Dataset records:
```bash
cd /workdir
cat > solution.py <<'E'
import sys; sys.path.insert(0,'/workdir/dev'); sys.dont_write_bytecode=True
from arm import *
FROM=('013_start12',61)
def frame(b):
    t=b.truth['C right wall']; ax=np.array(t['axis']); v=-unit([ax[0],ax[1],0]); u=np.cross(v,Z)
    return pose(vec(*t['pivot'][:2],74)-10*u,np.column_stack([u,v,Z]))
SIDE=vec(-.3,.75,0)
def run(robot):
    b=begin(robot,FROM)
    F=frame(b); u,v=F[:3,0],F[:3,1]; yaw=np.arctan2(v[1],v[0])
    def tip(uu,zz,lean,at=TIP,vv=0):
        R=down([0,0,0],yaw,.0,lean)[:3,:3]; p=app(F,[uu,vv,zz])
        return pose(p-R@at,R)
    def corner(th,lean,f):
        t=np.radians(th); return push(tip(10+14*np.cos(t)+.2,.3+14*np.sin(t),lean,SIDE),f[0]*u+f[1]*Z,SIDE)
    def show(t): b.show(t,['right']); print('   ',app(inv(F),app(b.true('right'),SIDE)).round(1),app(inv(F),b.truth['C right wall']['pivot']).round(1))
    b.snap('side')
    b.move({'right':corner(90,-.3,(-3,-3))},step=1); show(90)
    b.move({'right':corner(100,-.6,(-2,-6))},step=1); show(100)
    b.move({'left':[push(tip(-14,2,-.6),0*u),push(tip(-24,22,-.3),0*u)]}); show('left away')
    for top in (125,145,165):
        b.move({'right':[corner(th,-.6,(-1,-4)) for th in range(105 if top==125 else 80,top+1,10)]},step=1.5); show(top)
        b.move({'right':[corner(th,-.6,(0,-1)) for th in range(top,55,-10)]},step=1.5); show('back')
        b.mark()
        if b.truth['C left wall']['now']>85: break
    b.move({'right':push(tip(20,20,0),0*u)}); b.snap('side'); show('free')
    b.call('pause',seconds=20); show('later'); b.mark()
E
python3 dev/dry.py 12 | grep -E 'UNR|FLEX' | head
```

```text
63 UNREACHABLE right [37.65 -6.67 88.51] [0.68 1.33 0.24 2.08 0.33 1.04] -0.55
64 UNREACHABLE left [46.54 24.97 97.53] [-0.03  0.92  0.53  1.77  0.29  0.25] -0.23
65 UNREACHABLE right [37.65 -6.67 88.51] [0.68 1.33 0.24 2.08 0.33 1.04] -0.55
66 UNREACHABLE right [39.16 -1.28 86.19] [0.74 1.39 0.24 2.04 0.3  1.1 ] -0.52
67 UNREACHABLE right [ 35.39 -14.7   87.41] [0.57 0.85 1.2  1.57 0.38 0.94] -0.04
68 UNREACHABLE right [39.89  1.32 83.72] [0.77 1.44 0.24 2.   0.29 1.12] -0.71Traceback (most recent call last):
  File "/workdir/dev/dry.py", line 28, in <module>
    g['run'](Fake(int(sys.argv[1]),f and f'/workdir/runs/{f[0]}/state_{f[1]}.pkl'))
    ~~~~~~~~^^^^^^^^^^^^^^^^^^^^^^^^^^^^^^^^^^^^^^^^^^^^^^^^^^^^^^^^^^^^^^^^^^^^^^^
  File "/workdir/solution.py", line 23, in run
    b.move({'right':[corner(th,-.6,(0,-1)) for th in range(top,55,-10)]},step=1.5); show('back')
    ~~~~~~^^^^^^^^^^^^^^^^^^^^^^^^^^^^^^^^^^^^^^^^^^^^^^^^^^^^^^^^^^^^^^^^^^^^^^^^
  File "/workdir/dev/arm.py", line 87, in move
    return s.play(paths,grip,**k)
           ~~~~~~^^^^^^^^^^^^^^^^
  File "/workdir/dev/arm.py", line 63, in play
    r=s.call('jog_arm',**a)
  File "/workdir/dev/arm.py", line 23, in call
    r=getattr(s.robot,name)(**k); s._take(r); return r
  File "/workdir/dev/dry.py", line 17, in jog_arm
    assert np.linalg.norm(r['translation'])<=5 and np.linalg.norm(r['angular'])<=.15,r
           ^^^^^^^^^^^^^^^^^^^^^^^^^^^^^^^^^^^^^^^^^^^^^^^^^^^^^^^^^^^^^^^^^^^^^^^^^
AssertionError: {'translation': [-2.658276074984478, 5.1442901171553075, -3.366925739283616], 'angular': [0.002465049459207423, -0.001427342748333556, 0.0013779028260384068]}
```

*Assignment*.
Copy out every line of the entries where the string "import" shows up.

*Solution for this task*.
import sys; sys.path.insert(0,'/workdir/dev'); sys.dont_write_bytecode=True
from arm import *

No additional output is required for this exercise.